Le rôle des médias télévisuels, radiophoniques et écrits ont, à mon humble avis, failli à leur devoir d’information de toutes les couches de la population. En effet, des pans entiers de citoyens du Québec ont, durant cette campagne électorale, été méprisés, ignorés et dédaignés dans leur droit à l’information. Le reste se passe de commentaires. 
Le Parti Québécois, son organisation et son fonctionnement. 
Si les stratégies des parties adverses ont fonctionné elles ont été surtout performantes grâce à leur combinaison avec celles des fédéralistes. Personne ne saurait le nier. 
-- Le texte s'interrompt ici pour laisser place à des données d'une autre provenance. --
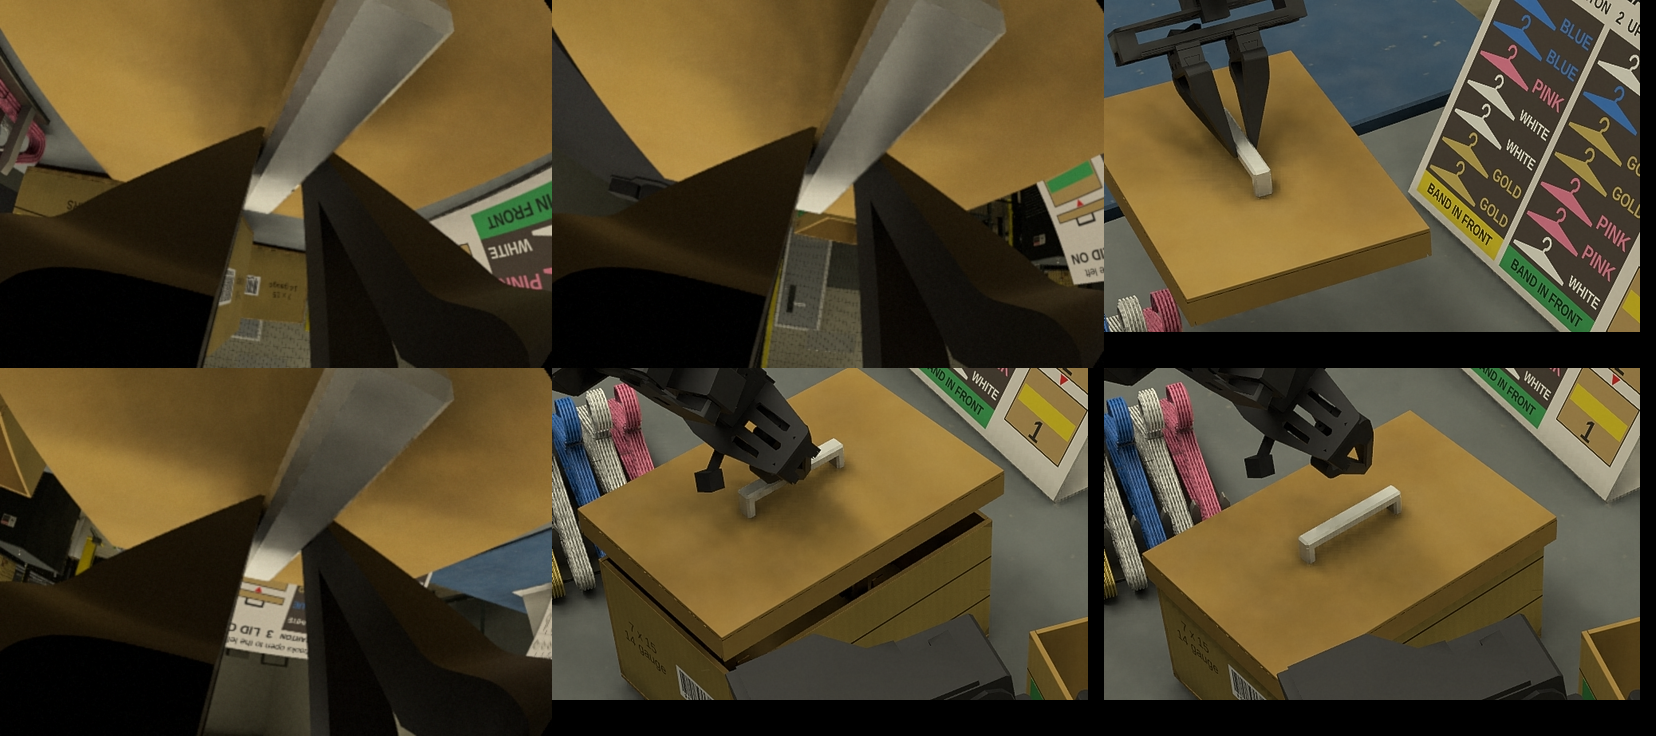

À ce stade de la réflexion le Parti Québécois a failli dans sa vision et sa démarche globales. Cela ne serait pas arrivé si les axes de travail de la plateforme électorale - s’il y en avait une - n’avaient pas été corrompus par les incohérences des messages diffusés. Était-ce généré par des désaccords internes ou par le manque de patience pour ne pas dire de précipitation de certains dauphins ? Était-ce en raison de facteurs exogènes nocifs ? Une chose est certaine c’est qu’un parti bien bâti, avec des fondements solides… se relève vite parce que ses leaders, ses militants, ses sympathisants, ses organisations de proximité sont confiants dans le contenu de son projet de société. Est-ce le cas pour le Parti Québécois post 07 avril 2014 ? Le proche avenir nous le dira. 
Des suggestions : Une cure de désintoxication... !? 
À mon sens ce Parti a besoin d’une véritable cure de désintoxication. Oui, il doit réformer son organisation, son fonctionnement et sa stratégie de gouvernance. Il doit aussi revoir ses liens et ses relations avec le citoyen et ses représentants sociaux. Il doit choisir des hommes et des femmes qui ne craignent pas de rencontrer le citoyen, de lui parler et surtout de l’écouter. Il s’agit d’une véritable opération de séduction citoyenne. Et pour terminer le projet de pays devra tenir compte des changements intervenus depuis plus de dix ans au sein de la société toute entière.